Post » Śro sie 20, 2014 22:05 Re: POMOCY!!!Historie mrożące krew w żyłach i mięso w lodówc

Właśnie miałam spytać , te bandaże , to jakbyś Ty wreszcie kogoś ugryzła ? :twisted:
Nie dziwię się . Kocham takie teksty . Wiesz ile masz zwierzaków ? Wiem . Jeszcze umiem liczyć do 10 . Wiesz ile Cie to kosztuje ? Wiem i to moja sprawa jak wydaję zarobione przeze mnie pieniądze . Mogę przez okno wyrzucać . Moja kasa , moja sprawa .
Nie martw się . Jak ukatrupisz to pół forum pojedzie pomagać zakopywać :twisted:

barbarados

Avatar użytkownika
 
Posty: 31121
Od: Sob lip 21, 2012 18:01

Post » Czw sie 21, 2014 8:21 Re: POMOCY!!!Historie mrożące krew w żyłach i mięso w lodówc

barbarados pisze:Właśnie miałam spytać , te bandaże , to jakbyś Ty wreszcie kogoś ugryzła ? :twisted:
Nie dziwię się . Kocham takie teksty . Wiesz ile masz zwierzaków ? Wiem . Jeszcze umiem liczyć do 10 . Wiesz ile Cie to kosztuje ? Wiem i to moja sprawa jak wydaję zarobione przeze mnie pieniądze . Mogę przez okno wyrzucać . Moja kasa , moja sprawa .
Nie martw się . Jak ukatrupisz to pół forum pojedzie pomagać zakopywać :twisted:


Poprawka: zorganizuje starą wannę i odpowiednie środki do rozpuszczania pozostałości :twisted: .
A tak poważnie to podejście Izki jest najlepsze - jasny komunikat: mój dom, moje zasady, jak się nie podoba to wypad :regulamin:
“To co robimy dla nas, umiera wraz z nami. To co robimy dla innych i dla świata zostaje po nas i jest nieśmiertelne.” -A. Pine
nasz wątek: http://forum.miau.pl/viewtopic.php?f=1&t=159694

Alienor

Avatar użytkownika
 
Posty: 24277
Od: Pt mar 19, 2010 14:48

Post » Czw sie 21, 2014 11:36 Re: POMOCY!!!Historie mrożące krew w żyłach i mięso w lodówc

:ryk: :ryk: :ryk: Normalnie kocham Was dziewczyny :D Całym sercem i duszą moją paskudną :D Wanny w razie czego nie potrzebujemy organizować, mam w stodole stoi po remoncie łazienki w razie czego jest do dyspozycji będzie potrzebna tylko substancja zawierająca wodorotlenek sodu ewentualnie kwas solny. :D Zarządzenia wydane, odnośnie postępowania ze zwierzakami, okazuje się ,że jestem źle wychowana bo zabraniam dzieciom. Machnęłam ręką, pierdzielę, najwyżej Brutus któregoś ugryzie co mi tam ja nie będę za szczunami chodzic i tłumaczyc jak pastuch krowie na rowie. Jak są durni to niech sie empirycznie przekonają, co znaczy nie słuchac cioci.

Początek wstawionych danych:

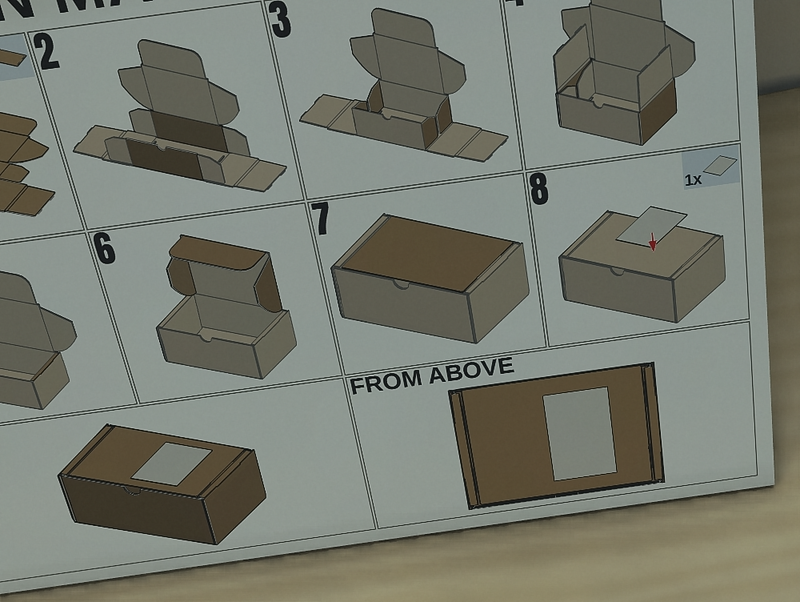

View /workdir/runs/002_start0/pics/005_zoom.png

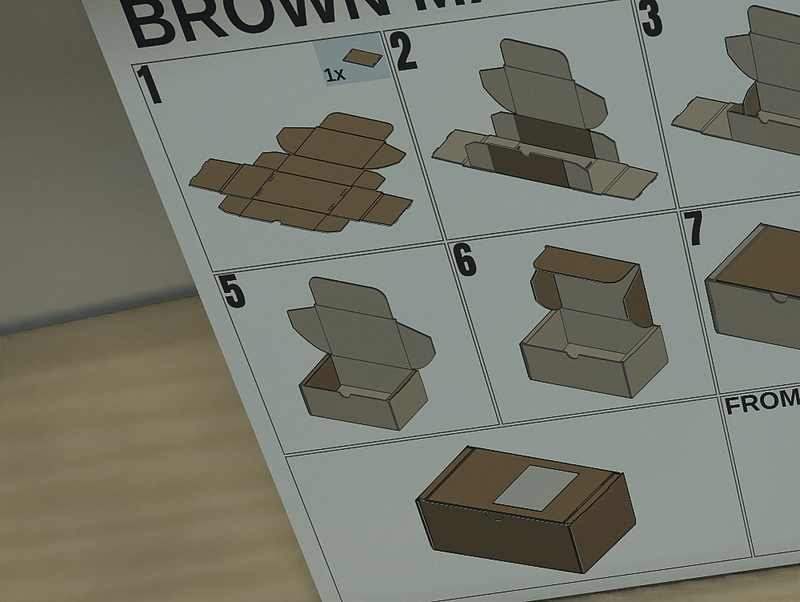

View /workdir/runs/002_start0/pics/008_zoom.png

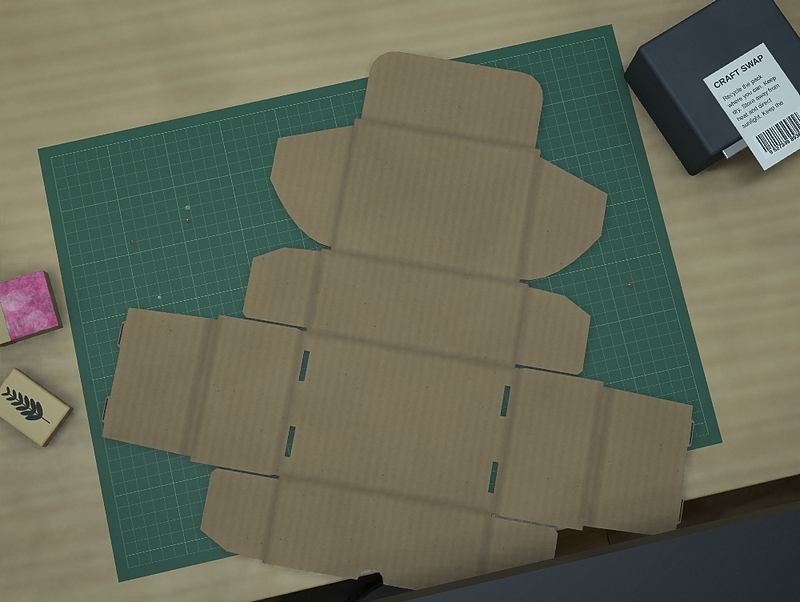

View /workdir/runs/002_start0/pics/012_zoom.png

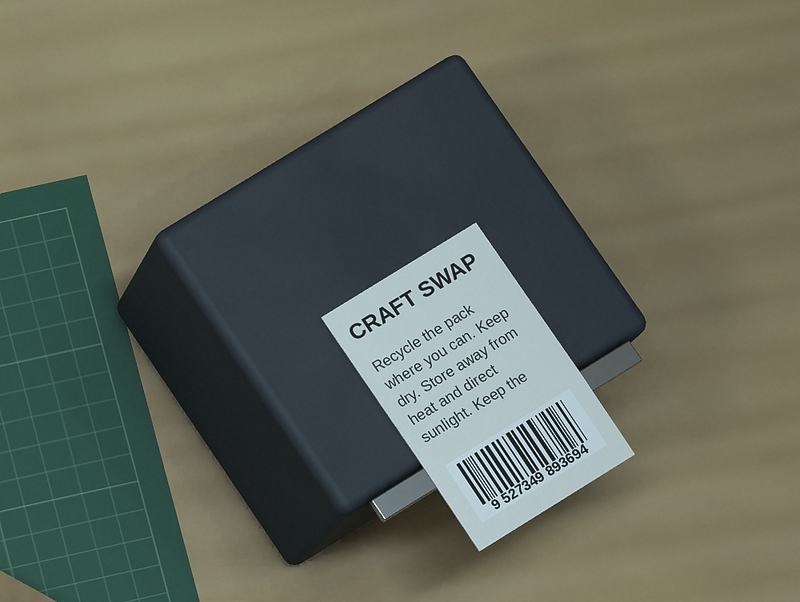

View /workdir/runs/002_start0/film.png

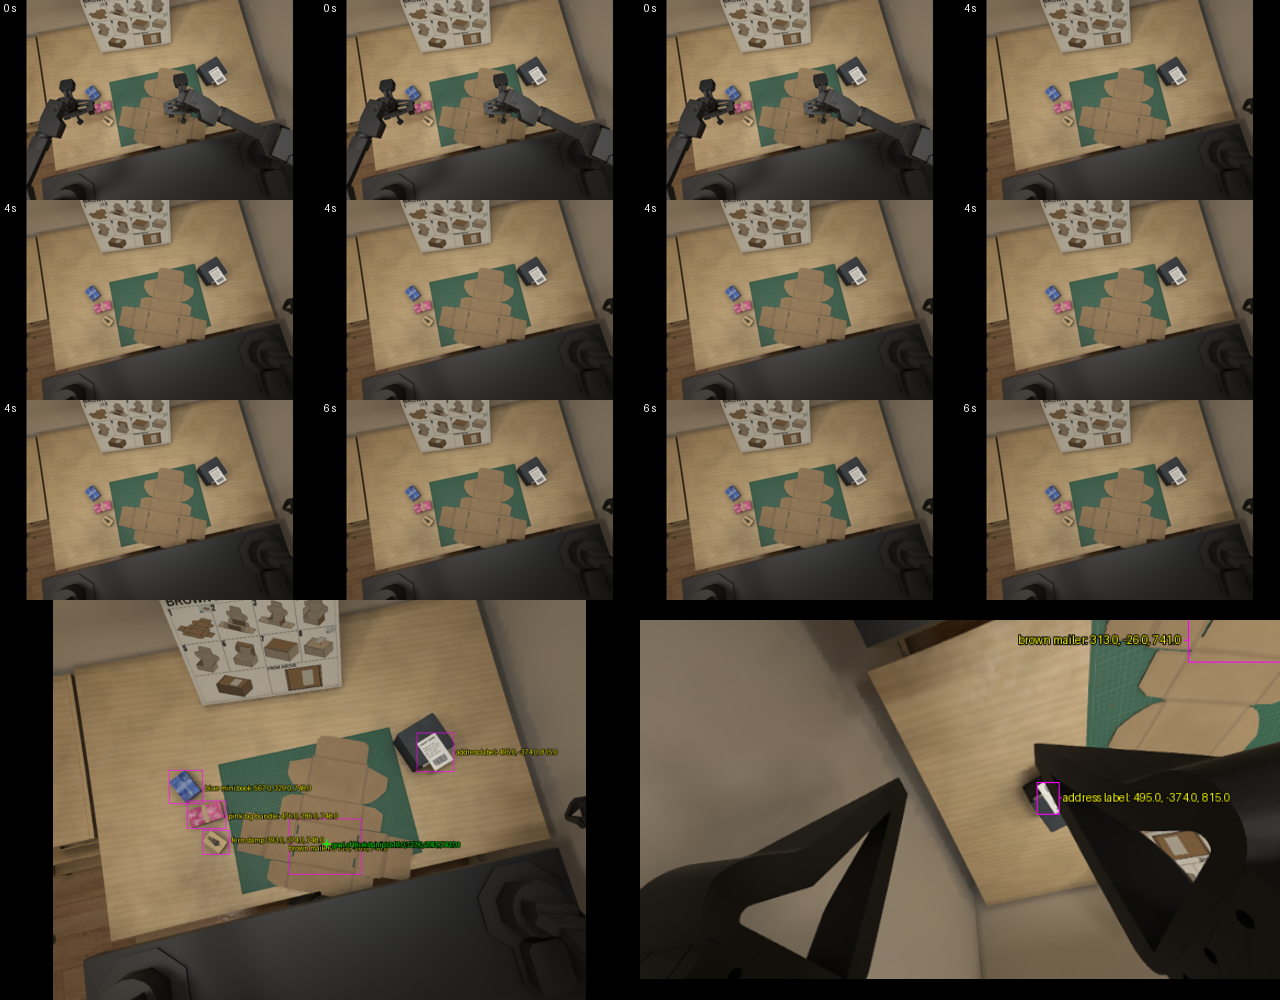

Artem ma dwutygodniowy zakaz wychodzenia z domu, dostaje Metronidazol, i miejscowo maść plus moczenie nogi w Rivanolu, panydoktory mówią,że i tak wykpił się tanim kosztem, bo to co mu się z nogą robi jest prawdopodobnie efektem zakażenia po tych cholernych sidłach. A ja durna pała myślałam, że skoro normalnie chodzi i nie ma widocznych śladów na skórze znaczy nic mu sie nie stało. Ależ byłam naiwnym łosiem.... Na przyszłość sobie zapamiętam.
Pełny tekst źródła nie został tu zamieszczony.